No, It’s Not “PC Culture” That Hurt the Legacy of “Entourage”
Perhaps creator Doug Ellin has the two cast members accused of sexual assault to blame for that instead?
HBO is largely responsible for jump-starting what many critics like to refer to as the “Golden Age of Television,” but some of its earlier offerings like Sex and the City or Entourage have aged pretty poorly. Doug Ellin, creator of the latter, gave an interview recently where he blamed HBO for not promoting the show in recent years and accusing them of caving to the “wave of righteous PC culture” that has led to backlash over the series.
“I don’t think Entourage was this vulgar boy-fest that people like to paint it as now,” Ellin said. “When we came out, the New York Times said we were the smartest show on television! If we did reboot the show, it’s not that I would make it any more PC, but I would write it to the best of my abilities to reflect the reality of the world right now.”
Entourage, which originally aired on HBO between 2004 and 2011, has been criticized for the misogynistic way it depicted women and the ways it glamorized all the worst aspects of Hollywood life. Since it went off the air , we’ve been confronted with all the ways in which industry big-wigs like the fictional Ari Gold abuse their power, thanks to high-profile allegations against Harvey Weinstein and, most recently, Scott Rudin. It makes sense that a show that romanticizes that kind of behavior wouldn’t land the same way today that it did in 2004. But Ellin claims the show was never meant to be an endorsement.
“At the time, it was an extremely realistic depiction of this town, but what the show was about was friendship and loyalty and family,” he said. “Those are the things that I hope people will take away from it long after the rest quiets down. I think there’s an overcorrection that happened, and hopefully we’ll get to a place where there’s equality for everybody, but there’s also room for people to create their art and not be judged so harshly.”
Ellin also took issue with HBO for “hiding” Entourage by not featuring it prominently on its streaming platforms and for not giving him another show. “For a while, we were hiding in, like, ‘wish-fulfillment shows,’” he said. “We were nominated for the Emmys or the Golden Globes almost every single year, so to not put us on the must-see comedy list was pretty bizarre.”
“I did a pilot with Michael Imperioli, Michael Rappaport and Ed Burns that [HBO] passed on, which I’ll never forgive them for,” he continued. “Whether they thought it was good or not, I earned my chance to have a second shot, and they put some other pretty crappy shows on [instead].”
That is, of course, insane. No one is entitled to have their own TV show whether it’s “good or not,” and if Ellin wanted HBO to pick his up, perhaps he should have made a better pilot. But beyond that, even when you set aside the idea that Entourage is extremely dated (which, to be clear, it is), HBO has a perfectly good reason to shy away from promoting the show these days: two out of its five main actors have been accused of sexual assault and/or rape. In 2017 and 2018, Jeremy Piven was accused of sexual assault by eight different women, including an advertising executive who claimed that in 2003 he attacked her and “exposed his genitals, held her hands down and began rubbing against her body until he ejaculated,” and actress Cassidy Freeman, who accused Piven of preying on her when she was “far too young.” Last year, Kevin Connolly was accused by costume designer Gracie Cox, who claimed he raped her at a 2005 wrap party for The Gardener of Eden.

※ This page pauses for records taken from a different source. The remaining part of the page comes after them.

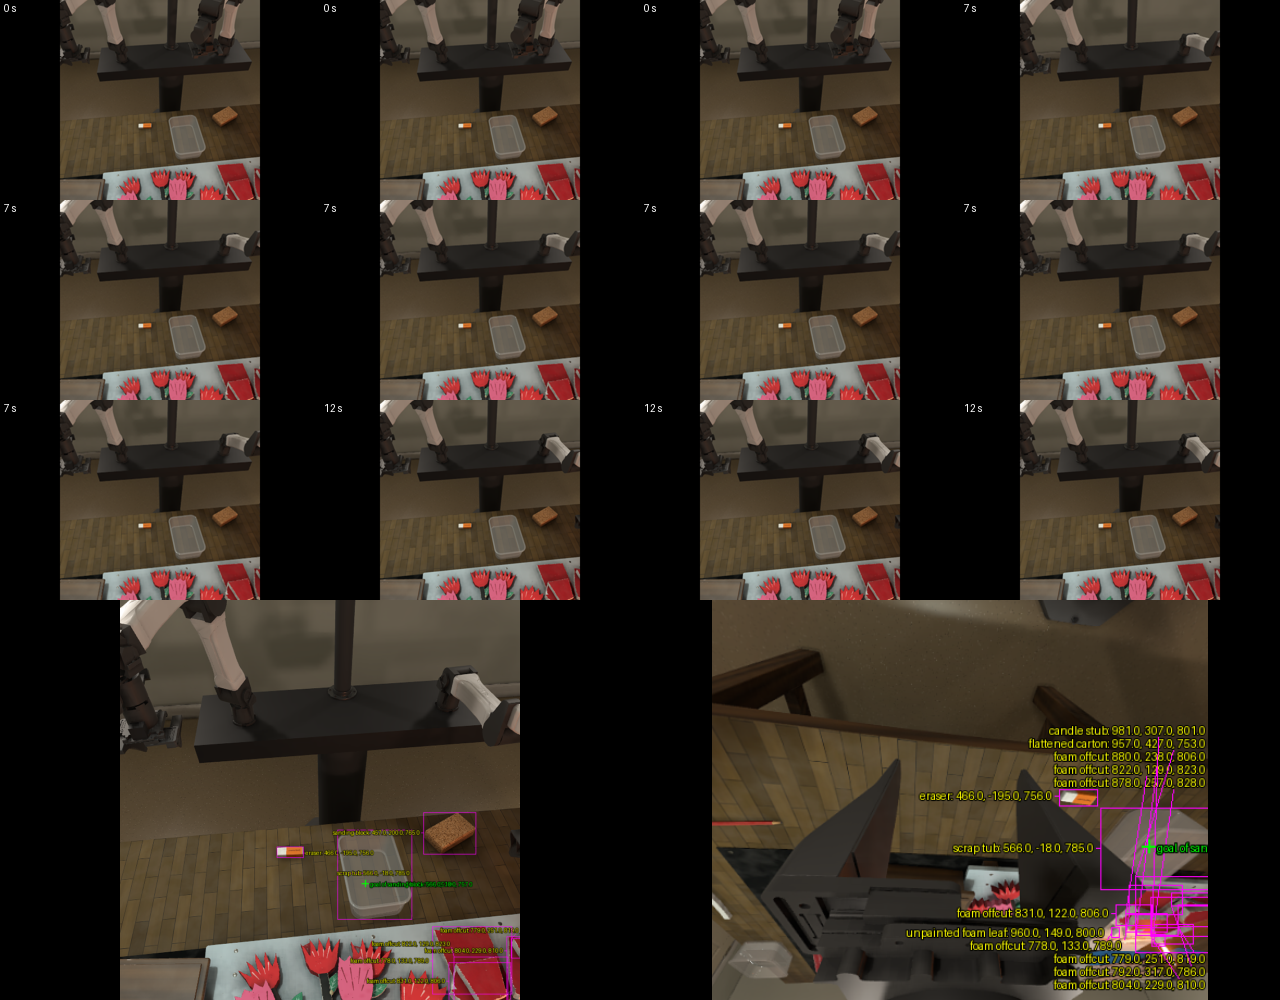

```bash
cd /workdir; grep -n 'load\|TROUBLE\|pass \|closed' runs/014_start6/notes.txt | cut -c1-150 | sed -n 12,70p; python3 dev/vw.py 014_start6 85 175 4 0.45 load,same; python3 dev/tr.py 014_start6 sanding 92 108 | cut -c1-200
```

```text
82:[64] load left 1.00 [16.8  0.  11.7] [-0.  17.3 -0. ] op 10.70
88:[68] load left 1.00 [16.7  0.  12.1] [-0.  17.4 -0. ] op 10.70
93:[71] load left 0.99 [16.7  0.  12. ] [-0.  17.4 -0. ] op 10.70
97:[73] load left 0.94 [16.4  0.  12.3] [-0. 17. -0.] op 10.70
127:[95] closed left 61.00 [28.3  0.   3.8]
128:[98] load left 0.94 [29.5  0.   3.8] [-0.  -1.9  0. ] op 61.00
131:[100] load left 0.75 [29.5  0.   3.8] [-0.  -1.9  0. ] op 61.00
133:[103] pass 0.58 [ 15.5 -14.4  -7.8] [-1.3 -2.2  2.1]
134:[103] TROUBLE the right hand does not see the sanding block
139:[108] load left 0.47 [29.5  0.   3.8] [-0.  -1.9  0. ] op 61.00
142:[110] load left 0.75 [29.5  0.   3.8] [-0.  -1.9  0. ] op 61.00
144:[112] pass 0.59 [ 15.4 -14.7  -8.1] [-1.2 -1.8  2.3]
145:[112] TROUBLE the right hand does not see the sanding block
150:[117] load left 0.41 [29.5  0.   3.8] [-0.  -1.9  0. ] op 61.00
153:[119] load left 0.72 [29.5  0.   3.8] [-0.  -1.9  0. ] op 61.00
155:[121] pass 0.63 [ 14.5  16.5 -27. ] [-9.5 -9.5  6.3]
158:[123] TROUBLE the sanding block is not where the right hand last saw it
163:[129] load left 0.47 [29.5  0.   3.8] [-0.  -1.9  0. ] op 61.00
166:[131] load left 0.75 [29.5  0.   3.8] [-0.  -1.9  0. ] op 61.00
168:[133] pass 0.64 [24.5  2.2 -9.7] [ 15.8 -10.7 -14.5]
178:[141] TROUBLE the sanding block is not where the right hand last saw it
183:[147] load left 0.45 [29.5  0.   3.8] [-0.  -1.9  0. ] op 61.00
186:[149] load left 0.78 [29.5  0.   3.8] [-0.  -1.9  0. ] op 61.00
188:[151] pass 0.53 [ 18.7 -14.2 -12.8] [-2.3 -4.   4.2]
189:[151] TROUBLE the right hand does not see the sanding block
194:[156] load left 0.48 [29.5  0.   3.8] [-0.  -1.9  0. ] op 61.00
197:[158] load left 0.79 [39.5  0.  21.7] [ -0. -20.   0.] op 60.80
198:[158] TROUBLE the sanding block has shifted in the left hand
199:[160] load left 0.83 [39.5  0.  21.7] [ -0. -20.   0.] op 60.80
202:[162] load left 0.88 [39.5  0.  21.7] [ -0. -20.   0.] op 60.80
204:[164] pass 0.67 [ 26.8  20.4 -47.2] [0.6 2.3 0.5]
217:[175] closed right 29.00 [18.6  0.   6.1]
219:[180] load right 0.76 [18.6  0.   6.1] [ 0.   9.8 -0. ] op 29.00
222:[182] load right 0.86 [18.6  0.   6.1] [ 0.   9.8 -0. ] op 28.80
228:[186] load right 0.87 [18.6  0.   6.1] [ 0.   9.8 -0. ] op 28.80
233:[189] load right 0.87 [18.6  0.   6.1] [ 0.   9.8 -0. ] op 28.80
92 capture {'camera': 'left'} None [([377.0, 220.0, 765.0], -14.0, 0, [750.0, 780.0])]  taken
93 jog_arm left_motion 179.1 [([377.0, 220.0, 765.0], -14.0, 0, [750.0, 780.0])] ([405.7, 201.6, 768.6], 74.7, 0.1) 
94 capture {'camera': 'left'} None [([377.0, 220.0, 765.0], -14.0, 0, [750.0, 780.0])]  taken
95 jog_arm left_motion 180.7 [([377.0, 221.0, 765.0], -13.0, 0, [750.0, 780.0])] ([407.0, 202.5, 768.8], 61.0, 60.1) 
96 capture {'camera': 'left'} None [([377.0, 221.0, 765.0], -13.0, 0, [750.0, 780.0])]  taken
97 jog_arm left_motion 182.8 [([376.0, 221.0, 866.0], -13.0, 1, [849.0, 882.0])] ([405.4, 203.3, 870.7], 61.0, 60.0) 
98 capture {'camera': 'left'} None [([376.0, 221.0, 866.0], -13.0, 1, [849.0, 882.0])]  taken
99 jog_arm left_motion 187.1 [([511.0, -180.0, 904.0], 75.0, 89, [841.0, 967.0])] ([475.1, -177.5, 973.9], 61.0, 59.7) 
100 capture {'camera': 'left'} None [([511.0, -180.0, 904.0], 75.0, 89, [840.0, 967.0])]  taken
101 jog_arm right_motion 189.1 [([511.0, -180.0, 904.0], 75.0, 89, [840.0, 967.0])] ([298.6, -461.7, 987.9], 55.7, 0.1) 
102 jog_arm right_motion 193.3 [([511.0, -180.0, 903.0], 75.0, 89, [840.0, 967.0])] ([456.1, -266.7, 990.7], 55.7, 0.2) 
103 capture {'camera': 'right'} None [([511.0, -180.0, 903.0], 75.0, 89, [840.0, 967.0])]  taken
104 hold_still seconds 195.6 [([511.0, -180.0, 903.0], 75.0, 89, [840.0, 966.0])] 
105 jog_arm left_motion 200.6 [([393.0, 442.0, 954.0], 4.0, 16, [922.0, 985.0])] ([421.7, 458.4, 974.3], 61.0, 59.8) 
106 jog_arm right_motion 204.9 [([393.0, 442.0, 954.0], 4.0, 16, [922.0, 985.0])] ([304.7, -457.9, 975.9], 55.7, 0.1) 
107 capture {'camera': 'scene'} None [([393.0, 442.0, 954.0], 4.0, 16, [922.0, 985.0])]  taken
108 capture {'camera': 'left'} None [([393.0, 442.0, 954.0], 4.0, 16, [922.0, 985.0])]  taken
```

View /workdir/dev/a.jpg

This isn’t complicated. HBO understands what a bad look it would be to actively promote a show in which two actors who have been accused of sex crimes by coworkers in real life (several of the women who accused Piven were extras on projects of his) portray characters who objectify women and generally embody the worst of stereotypically predatory “Hollywood” behavior. But even if it wasn’t a case of life imitating art or vice versa, HBO is still wise to distance itself from accusations like that; there’s a reason we don’t see reruns of The Cosby Show anymore. And yet Ellin somehow can’t wrap his mind around that, likening his situation instead to the misdeeds of Tony Soprano.
“Nobody says that about The Sopranos, where they murder people, that maybe we should readdress whether murdering people on TV is OK,” he said. “I don’t want to sound obnoxious or that I’m looking at Entourage as high art, but it was a pretty accurate portrayal of how people [acted] at that time in Hollywood.”
The big difference, of course, is that The Sopranos was obviously critical of its characters, presenting them as deeply flawed, troubled individuals and painting their actions as grisly atrocities instead of glamorizing their behavior. And if James Gandolfini was ever accused of being a murderer in real life, we’re willing to be it’d be a different story.